Вот внесли круглые блюда с карпами, сардинами и омарами, а затем изобилие мясных кушаний: зажаренный целиком жирный козленок с горошком на огромном серебряном блюде, мясные пироги, тарелки с телячьими языками и «сладким мясом»[50], молочные крольчата в студне, ежи, испеченные в собственных шкурах, свиные потроха, карбонад [51], требуха и пирожки из соней. Босые рабы постоянно приносили эти и другие лакомства, и теперь, когда голод немного притупился, а сердца были согреты вином, разговор пошел оживленнее.
— Что нового в Витчланде? — спросил Ла Файриз.
— Самое новое, о чем я слышал, — ответил король, — это смерть Гасларка, — и король поведал о ночной битве, откровенно и честно рассказав о численности войск, времени и обо всем произошедшем; однако никто не смог бы догадаться из его повествования, что в этой битве принимали какое-либо участие демонландцы.
— Странно то, что он вот так напал на вас, — промолвил Ла Файриз. — Враг мог бы заподозрить за этим какой-то повод.
— Наше величие, — надменно глядя на него, ответил Кориний, — есть лампа, которая сожгла и других мотыльков, помимо него. Я отнюдь не считаю это странным.
— И впрямь странно было бы, будь это кто-либо, кроме Гасларка, — сказала Презмира. — Но для него ни одна его внезапная прихоть не была чересчур безумной, и под властью своих причуд он, словно чертополоховый пух, отправился бы штурмовать сами небеса.
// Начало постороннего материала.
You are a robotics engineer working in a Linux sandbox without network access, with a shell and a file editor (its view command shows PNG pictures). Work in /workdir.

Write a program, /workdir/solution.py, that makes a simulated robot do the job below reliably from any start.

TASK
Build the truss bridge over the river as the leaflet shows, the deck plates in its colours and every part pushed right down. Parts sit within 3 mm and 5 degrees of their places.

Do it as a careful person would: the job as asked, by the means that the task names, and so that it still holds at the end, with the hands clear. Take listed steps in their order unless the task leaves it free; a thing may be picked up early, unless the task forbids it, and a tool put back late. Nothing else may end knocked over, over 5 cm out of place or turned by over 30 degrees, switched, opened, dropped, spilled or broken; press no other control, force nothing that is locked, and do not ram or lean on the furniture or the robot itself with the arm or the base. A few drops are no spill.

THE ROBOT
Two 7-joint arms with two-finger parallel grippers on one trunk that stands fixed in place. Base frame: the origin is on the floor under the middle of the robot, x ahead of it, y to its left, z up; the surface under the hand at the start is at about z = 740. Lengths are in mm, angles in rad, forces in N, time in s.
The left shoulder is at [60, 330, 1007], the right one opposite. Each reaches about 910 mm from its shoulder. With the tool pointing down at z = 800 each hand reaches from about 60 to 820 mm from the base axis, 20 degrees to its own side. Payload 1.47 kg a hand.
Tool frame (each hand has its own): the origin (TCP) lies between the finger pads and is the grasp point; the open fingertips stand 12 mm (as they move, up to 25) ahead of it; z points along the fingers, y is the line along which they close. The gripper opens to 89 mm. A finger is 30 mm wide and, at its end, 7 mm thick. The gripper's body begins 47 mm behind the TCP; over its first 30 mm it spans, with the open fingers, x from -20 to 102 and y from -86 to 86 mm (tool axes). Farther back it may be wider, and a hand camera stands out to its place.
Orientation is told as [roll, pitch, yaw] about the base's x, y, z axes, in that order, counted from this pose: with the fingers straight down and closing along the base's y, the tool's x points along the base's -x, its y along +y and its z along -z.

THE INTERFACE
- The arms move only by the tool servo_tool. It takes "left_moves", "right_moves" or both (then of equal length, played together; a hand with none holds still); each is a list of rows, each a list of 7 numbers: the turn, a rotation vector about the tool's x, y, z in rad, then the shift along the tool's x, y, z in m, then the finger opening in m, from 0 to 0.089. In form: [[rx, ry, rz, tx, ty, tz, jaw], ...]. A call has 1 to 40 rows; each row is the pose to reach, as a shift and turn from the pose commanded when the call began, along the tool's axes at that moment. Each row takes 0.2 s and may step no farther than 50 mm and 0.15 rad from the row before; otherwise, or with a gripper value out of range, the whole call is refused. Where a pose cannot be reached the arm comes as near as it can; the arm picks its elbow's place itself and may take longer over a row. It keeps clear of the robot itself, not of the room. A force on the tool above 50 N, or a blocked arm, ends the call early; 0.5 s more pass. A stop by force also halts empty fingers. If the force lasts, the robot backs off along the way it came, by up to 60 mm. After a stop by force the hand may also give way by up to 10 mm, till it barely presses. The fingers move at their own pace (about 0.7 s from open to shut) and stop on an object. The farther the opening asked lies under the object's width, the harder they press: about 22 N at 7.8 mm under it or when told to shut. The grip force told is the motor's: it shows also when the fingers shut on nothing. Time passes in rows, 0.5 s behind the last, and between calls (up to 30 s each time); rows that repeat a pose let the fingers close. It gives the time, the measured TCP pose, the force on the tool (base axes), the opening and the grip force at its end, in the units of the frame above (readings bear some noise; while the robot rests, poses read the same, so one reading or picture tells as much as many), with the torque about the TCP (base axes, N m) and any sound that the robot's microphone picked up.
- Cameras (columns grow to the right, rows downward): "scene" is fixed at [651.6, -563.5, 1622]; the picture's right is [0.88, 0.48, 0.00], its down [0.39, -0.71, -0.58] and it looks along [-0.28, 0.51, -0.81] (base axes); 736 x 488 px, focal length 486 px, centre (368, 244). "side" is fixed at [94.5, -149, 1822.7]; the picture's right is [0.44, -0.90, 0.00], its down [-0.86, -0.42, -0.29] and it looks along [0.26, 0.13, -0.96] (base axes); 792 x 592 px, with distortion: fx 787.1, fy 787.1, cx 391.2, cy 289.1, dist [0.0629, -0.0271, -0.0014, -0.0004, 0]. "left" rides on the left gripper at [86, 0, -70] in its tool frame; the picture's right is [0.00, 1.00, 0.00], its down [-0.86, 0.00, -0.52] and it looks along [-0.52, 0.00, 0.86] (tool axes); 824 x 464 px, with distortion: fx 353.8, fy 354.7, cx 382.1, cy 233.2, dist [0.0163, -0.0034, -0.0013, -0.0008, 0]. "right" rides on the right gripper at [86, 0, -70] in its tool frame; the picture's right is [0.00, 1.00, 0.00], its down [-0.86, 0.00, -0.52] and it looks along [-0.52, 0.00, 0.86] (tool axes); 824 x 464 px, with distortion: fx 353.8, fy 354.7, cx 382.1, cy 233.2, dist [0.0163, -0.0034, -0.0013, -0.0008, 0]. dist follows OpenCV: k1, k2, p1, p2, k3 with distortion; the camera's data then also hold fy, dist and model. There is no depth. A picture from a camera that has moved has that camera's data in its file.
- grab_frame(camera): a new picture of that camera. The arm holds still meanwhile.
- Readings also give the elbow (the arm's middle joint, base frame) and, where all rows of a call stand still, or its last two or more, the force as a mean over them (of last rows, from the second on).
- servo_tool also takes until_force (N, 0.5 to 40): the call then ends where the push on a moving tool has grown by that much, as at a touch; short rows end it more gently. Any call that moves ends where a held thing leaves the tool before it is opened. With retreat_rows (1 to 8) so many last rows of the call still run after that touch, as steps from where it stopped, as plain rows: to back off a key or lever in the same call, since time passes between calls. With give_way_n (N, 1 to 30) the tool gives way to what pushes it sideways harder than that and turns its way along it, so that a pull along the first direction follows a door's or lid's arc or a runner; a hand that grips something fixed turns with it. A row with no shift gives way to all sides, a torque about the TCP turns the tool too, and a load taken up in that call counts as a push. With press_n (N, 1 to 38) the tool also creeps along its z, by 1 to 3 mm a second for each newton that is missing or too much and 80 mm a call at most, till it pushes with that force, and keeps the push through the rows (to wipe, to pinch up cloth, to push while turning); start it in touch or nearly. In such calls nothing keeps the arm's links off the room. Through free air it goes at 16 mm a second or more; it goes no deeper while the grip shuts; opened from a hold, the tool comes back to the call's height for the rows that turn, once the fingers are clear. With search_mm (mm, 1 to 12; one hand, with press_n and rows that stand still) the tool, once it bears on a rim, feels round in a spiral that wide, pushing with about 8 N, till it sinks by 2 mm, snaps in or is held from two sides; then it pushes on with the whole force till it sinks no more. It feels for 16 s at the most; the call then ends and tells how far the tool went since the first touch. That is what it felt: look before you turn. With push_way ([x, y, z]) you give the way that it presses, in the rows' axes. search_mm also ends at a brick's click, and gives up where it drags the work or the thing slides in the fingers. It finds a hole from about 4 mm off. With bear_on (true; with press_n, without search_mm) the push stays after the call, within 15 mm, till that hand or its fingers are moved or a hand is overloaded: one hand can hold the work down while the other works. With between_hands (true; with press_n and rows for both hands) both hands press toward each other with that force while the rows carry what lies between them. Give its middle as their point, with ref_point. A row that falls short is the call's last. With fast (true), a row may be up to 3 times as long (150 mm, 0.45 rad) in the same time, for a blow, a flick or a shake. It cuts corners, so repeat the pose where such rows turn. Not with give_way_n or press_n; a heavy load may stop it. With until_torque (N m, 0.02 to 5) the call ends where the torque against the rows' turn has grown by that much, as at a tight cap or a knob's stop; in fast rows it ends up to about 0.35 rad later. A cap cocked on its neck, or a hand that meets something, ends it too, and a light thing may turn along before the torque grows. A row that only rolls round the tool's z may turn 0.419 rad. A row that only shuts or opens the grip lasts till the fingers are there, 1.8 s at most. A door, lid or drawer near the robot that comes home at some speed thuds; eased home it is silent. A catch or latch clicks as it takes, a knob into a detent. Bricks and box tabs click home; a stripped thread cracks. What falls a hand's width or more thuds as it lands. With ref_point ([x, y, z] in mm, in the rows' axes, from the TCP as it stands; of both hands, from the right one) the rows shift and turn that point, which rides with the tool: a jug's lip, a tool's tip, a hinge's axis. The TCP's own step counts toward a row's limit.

— Мыльный пузырь, госпожа моя: яркие краски снаружи и лишь воздух внутри. Знавал я таких, — произнес Кориний, все еще не сводя своего нарочито высокомерного взгляда с принца.
Взгляд Презмиры метнулся к нему.
— О господин мой Кориний, — сказала она, — молю тебя, прежде чем приписывать пышные одеяния глупости, сначала смени свой собственный стиль, дабы, глядя на тебя, мы не усомнились в твоих же принципах — или в твоей мудрости.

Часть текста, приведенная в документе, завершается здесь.